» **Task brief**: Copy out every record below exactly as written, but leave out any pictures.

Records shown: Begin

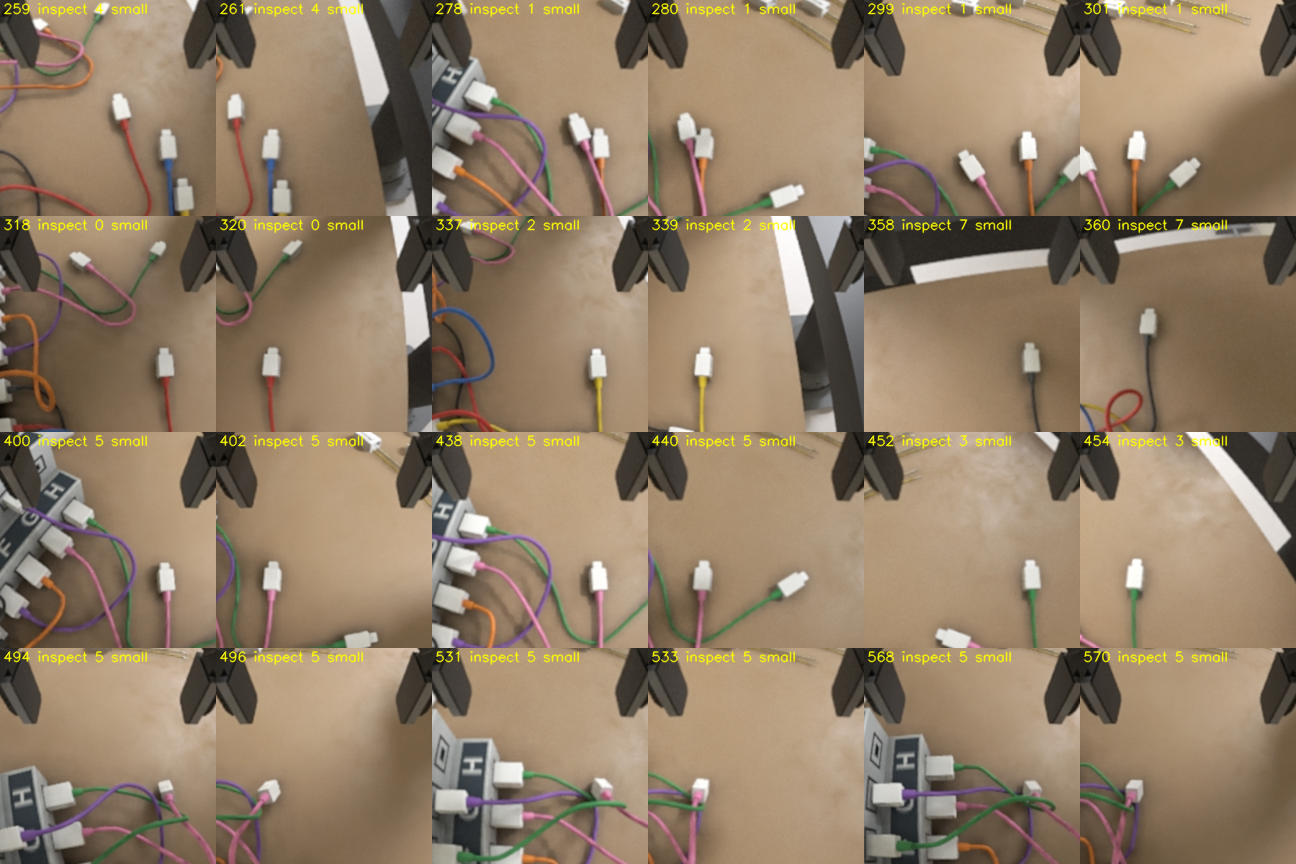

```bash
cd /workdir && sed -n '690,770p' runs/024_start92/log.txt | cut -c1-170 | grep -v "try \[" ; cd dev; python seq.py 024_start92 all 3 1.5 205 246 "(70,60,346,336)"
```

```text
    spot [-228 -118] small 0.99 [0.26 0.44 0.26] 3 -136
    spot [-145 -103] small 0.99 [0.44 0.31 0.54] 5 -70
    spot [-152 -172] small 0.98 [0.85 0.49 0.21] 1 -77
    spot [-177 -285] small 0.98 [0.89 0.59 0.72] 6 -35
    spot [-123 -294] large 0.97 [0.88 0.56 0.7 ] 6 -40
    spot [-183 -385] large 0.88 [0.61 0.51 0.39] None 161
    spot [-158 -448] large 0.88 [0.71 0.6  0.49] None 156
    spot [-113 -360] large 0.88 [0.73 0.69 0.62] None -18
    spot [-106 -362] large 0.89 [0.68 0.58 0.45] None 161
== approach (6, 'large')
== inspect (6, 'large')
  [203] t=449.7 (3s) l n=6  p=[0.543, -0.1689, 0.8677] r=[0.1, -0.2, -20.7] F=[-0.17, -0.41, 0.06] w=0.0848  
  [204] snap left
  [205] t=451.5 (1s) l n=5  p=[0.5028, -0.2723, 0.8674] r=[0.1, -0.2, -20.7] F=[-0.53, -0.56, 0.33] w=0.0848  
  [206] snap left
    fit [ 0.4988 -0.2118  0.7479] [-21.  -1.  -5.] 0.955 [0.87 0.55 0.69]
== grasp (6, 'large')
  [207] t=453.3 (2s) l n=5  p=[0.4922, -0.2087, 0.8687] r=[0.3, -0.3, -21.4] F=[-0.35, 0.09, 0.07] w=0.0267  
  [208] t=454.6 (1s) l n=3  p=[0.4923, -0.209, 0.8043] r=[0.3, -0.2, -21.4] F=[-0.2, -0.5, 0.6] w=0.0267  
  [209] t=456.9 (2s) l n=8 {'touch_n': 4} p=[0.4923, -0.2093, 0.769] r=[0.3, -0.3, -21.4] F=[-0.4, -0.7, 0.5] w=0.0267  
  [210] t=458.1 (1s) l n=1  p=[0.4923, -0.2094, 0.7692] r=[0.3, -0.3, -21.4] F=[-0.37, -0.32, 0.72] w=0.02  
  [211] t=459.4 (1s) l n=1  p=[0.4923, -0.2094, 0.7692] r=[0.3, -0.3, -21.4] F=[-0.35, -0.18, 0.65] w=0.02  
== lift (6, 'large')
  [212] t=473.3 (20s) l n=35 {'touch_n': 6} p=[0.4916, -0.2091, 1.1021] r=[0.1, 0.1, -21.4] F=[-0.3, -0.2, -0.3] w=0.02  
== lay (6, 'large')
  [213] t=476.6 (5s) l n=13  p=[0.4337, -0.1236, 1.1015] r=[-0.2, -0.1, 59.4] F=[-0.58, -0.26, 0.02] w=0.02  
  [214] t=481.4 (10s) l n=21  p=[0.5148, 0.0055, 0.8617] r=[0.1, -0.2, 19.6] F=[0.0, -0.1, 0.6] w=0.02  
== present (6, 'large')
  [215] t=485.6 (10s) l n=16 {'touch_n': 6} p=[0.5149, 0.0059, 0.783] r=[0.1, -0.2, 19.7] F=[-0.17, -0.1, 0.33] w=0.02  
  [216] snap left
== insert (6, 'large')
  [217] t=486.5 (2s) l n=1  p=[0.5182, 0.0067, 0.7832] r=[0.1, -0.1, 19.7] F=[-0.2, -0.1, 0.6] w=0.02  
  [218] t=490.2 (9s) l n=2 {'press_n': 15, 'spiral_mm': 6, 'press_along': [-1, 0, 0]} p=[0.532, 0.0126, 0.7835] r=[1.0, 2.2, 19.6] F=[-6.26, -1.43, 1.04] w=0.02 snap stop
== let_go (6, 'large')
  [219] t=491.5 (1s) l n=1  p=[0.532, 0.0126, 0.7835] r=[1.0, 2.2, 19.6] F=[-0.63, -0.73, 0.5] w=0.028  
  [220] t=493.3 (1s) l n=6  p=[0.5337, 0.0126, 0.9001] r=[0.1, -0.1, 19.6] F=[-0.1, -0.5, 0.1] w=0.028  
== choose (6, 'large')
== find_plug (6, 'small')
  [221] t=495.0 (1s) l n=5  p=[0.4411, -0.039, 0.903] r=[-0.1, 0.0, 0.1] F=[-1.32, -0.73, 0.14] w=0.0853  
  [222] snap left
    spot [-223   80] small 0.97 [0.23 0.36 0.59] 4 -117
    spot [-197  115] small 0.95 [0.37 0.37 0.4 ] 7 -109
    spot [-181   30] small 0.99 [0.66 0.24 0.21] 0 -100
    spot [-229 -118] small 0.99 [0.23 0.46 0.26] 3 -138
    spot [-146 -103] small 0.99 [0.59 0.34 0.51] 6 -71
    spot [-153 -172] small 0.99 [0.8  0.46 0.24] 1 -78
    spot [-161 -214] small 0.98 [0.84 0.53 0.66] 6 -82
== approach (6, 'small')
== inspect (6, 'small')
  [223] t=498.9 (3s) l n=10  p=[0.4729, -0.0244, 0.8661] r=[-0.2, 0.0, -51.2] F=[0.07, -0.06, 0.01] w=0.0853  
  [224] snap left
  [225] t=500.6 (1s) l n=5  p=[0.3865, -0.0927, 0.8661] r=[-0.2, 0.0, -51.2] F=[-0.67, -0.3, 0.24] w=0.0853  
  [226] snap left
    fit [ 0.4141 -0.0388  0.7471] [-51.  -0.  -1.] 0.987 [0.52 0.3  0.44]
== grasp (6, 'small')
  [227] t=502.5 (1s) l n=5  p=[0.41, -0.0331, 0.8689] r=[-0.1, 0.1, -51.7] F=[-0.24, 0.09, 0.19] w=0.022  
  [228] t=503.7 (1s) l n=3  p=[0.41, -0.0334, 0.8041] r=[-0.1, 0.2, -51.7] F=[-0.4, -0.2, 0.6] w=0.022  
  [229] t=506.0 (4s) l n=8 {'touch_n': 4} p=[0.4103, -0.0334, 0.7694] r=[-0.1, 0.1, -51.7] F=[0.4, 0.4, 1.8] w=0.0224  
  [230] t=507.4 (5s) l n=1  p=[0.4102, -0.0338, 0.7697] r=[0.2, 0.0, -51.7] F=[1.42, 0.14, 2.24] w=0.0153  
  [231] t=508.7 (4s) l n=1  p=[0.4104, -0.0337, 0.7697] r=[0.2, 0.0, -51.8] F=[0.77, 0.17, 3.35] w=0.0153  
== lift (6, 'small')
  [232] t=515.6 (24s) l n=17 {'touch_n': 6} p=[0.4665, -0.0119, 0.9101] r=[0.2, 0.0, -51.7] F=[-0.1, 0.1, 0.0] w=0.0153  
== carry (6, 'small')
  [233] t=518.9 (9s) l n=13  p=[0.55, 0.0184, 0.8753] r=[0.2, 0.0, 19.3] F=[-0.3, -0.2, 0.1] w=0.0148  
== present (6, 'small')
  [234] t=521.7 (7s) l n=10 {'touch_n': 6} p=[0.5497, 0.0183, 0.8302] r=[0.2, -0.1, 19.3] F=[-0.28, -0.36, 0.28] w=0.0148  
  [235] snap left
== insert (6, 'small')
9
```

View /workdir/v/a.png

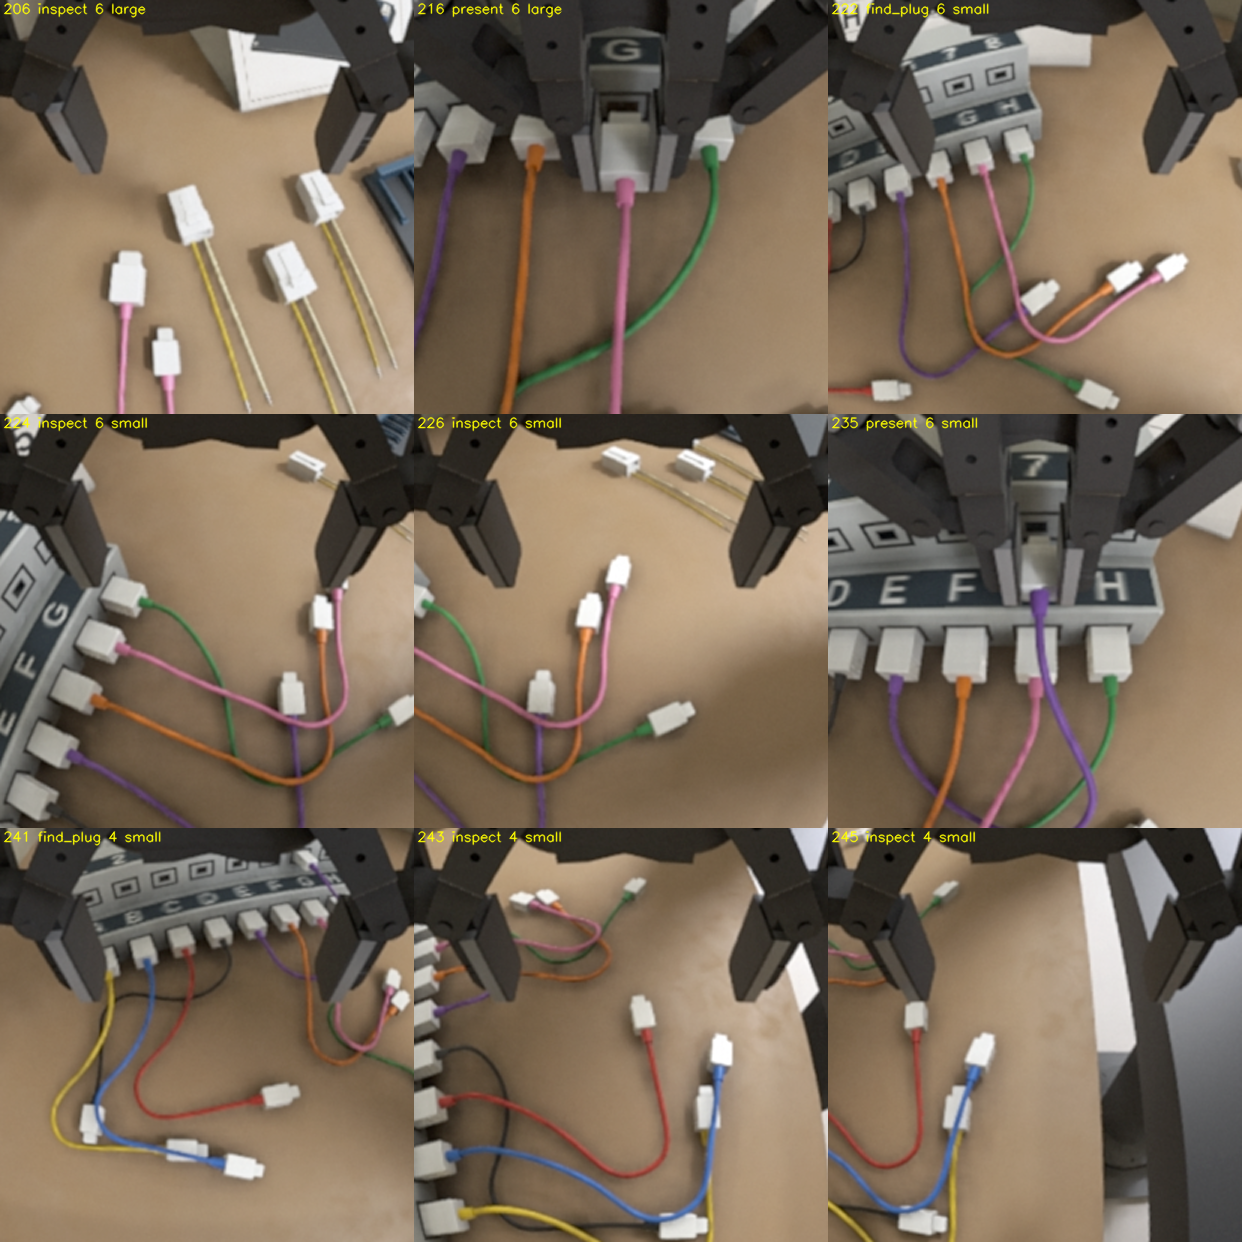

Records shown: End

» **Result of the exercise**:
```bash
cd /workdir && sed -n '690,770p' runs/024_start92/log.txt | cut -c1-170 | grep -v "try \[" ; cd dev; python seq.py 024_start92 all 3 1.5 205 246 "(70,60,346,336)"
```

```text
    spot [-228 -118] small 0.99 [0.26 0.44 0.26] 3 -136
    spot [-145 -103] small 0.99 [0.44 0.31 0.54] 5 -70
    spot [-152 -172] small 0.98 [0.85 0.49 0.21] 1 -77
    spot [-177 -285] small 0.98 [0.89 0.59 0.72] 6 -35
    spot [-123 -294] large 0.97 [0.88 0.56 0.7 ] 6 -40
    spot [-183 -385] large 0.88 [0.61 0.51 0.39] None 161
    spot [-158 -448] large 0.88 [0.71 0.6  0.49] None 156
    spot [-113 -360] large 0.88 [0.73 0.69 0.62] None -18
    spot [-106 -362] large 0.89 [0.68 0.58 0.45] None 161
== approach (6, 'large')
== inspect (6, 'large')
  [203] t=449.7 (3s) l n=6  p=[0.543, -0.1689, 0.8677] r=[0.1, -0.2, -20.7] F=[-0.17, -0.41, 0.06] w=0.0848  
  [204] snap left
  [205] t=451.5 (1s) l n=5  p=[0.5028, -0.2723, 0.8674] r=[0.1, -0.2, -20.7] F=[-0.53, -0.56, 0.33] w=0.0848  
  [206] snap left
    fit [ 0.4988 -0.2118  0.7479] [-21.  -1.  -5.] 0.955 [0.87 0.55 0.69]
== grasp (6, 'large')
  [207] t=453.3 (2s) l n=5  p=[0.4922, -0.2087, 0.8687] r=[0.3, -0.3, -21.4] F=[-0.35, 0.09, 0.07] w=0.0267  
  [208] t=454.6 (1s) l n=3  p=[0.4923, -0.209, 0.8043] r=[0.3, -0.2, -21.4] F=[-0.2, -0.5, 0.6] w=0.0267  
  [209] t=456.9 (2s) l n=8 {'touch_n': 4} p=[0.4923, -0.2093, 0.769] r=[0.3, -0.3, -21.4] F=[-0.4, -0.7, 0.5] w=0.0267  
  [210] t=458.1 (1s) l n=1  p=[0.4923, -0.2094, 0.7692] r=[0.3, -0.3, -21.4] F=[-0.37, -0.32, 0.72] w=0.02  
  [211] t=459.4 (1s) l n=1  p=[0.4923, -0.2094, 0.7692] r=[0.3, -0.3, -21.4] F=[-0.35, -0.18, 0.65] w=0.02  
== lift (6, 'large')
  [212] t=473.3 (20s) l n=35 {'touch_n': 6} p=[0.4916, -0.2091, 1.1021] r=[0.1, 0.1, -21.4] F=[-0.3, -0.2, -0.3] w=0.02  
== lay (6, 'large')
  [213] t=476.6 (5s) l n=13  p=[0.4337, -0.1236, 1.1015] r=[-0.2, -0.1, 59.4] F=[-0.58, -0.26, 0.02] w=0.02  
  [214] t=481.4 (10s) l n=21  p=[0.5148, 0.0055, 0.8617] r=[0.1, -0.2, 19.6] F=[0.0, -0.1, 0.6] w=0.02  
== present (6, 'large')
  [215] t=485.6 (10s) l n=16 {'touch_n': 6} p=[0.5149, 0.0059, 0.783] r=[0.1, -0.2, 19.7] F=[-0.17, -0.1, 0.33] w=0.02  
  [216] snap left
== insert (6, 'large')
  [217] t=486.5 (2s) l n=1  p=[0.5182, 0.0067, 0.7832] r=[0.1, -0.1, 19.7] F=[-0.2, -0.1, 0.6] w=0.02  
  [218] t=490.2 (9s) l n=2 {'press_n': 15, 'spiral_mm': 6, 'press_along': [-1, 0, 0]} p=[0.532, 0.0126, 0.7835] r=[1.0, 2.2, 19.6] F=[-6.26, -1.43, 1.04] w=0.02 snap stop
== let_go (6, 'large')
  [219] t=491.5 (1s) l n=1  p=[0.532, 0.0126, 0.7835] r=[1.0, 2.2, 19.6] F=[-0.63, -0.73, 0.5] w=0.028  
  [220] t=493.3 (1s) l n=6  p=[0.5337, 0.0126, 0.9001] r=[0.1, -0.1, 19.6] F=[-0.1, -0.5, 0.1] w=0.028  
== choose (6, 'large')
== find_plug (6, 'small')
  [221] t=495.0 (1s) l n=5  p=[0.4411, -0.039, 0.903] r=[-0.1, 0.0, 0.1] F=[-1.32, -0.73, 0.14] w=0.0853  
  [222] snap left
    spot [-223   80] small 0.97 [0.23 0.36 0.59] 4 -117
    spot [-197  115] small 0.95 [0.37 0.37 0.4 ] 7 -109
    spot [-181   30] small 0.99 [0.66 0.24 0.21] 0 -100
    spot [-229 -118] small 0.99 [0.23 0.46 0.26] 3 -138
    spot [-146 -103] small 0.99 [0.59 0.34 0.51] 6 -71
    spot [-153 -172] small 0.99 [0.8  0.46 0.24] 1 -78
    spot [-161 -214] small 0.98 [0.84 0.53 0.66] 6 -82
== approach (6, 'small')
== inspect (6, 'small')
  [223] t=498.9 (3s) l n=10  p=[0.4729, -0.0244, 0.8661] r=[-0.2, 0.0, -51.2] F=[0.07, -0.06, 0.01] w=0.0853  
  [224] snap left
  [225] t=500.6 (1s) l n=5  p=[0.3865, -0.0927, 0.8661] r=[-0.2, 0.0, -51.2] F=[-0.67, -0.3, 0.24] w=0.0853  
  [226] snap left
    fit [ 0.4141 -0.0388  0.7471] [-51.  -0.  -1.] 0.987 [0.52 0.3  0.44]
== grasp (6, 'small')
  [227] t=502.5 (1s) l n=5  p=[0.41, -0.0331, 0.8689] r=[-0.1, 0.1, -51.7] F=[-0.24, 0.09, 0.19] w=0.022  
  [228] t=503.7 (1s) l n=3  p=[0.41, -0.0334, 0.8041] r=[-0.1, 0.2, -51.7] F=[-0.4, -0.2, 0.6] w=0.022  
  [229] t=506.0 (4s) l n=8 {'touch_n': 4} p=[0.4103, -0.0334, 0.7694] r=[-0.1, 0.1, -51.7] F=[0.4, 0.4, 1.8] w=0.0224  
  [230] t=507.4 (5s) l n=1  p=[0.4102, -0.0338, 0.7697] r=[0.2, 0.0, -51.7] F=[1.42, 0.14, 2.24] w=0.0153  
  [231] t=508.7 (4s) l n=1  p=[0.4104, -0.0337, 0.7697] r=[0.2, 0.0, -51.8] F=[0.77, 0.17, 3.35] w=0.0153  
== lift (6, 'small')
  [232] t=515.6 (24s) l n=17 {'touch_n': 6} p=[0.4665, -0.0119, 0.9101] r=[0.2, 0.0, -51.7] F=[-0.1, 0.1, 0.0] w=0.0153  
== carry (6, 'small')
  [233] t=518.9 (9s) l n=13  p=[0.55, 0.0184, 0.8753] r=[0.2, 0.0, 19.3] F=[-0.3, -0.2, 0.1] w=0.0148  
== present (6, 'small')
  [234] t=521.7 (7s) l n=10 {'touch_n': 6} p=[0.5497, 0.0183, 0.8302] r=[0.2, -0.1, 19.3] F=[-0.28, -0.36, 0.28] w=0.0148  
  [235] snap left
== insert (6, 'small')
9
```

View /workdir/v/a.png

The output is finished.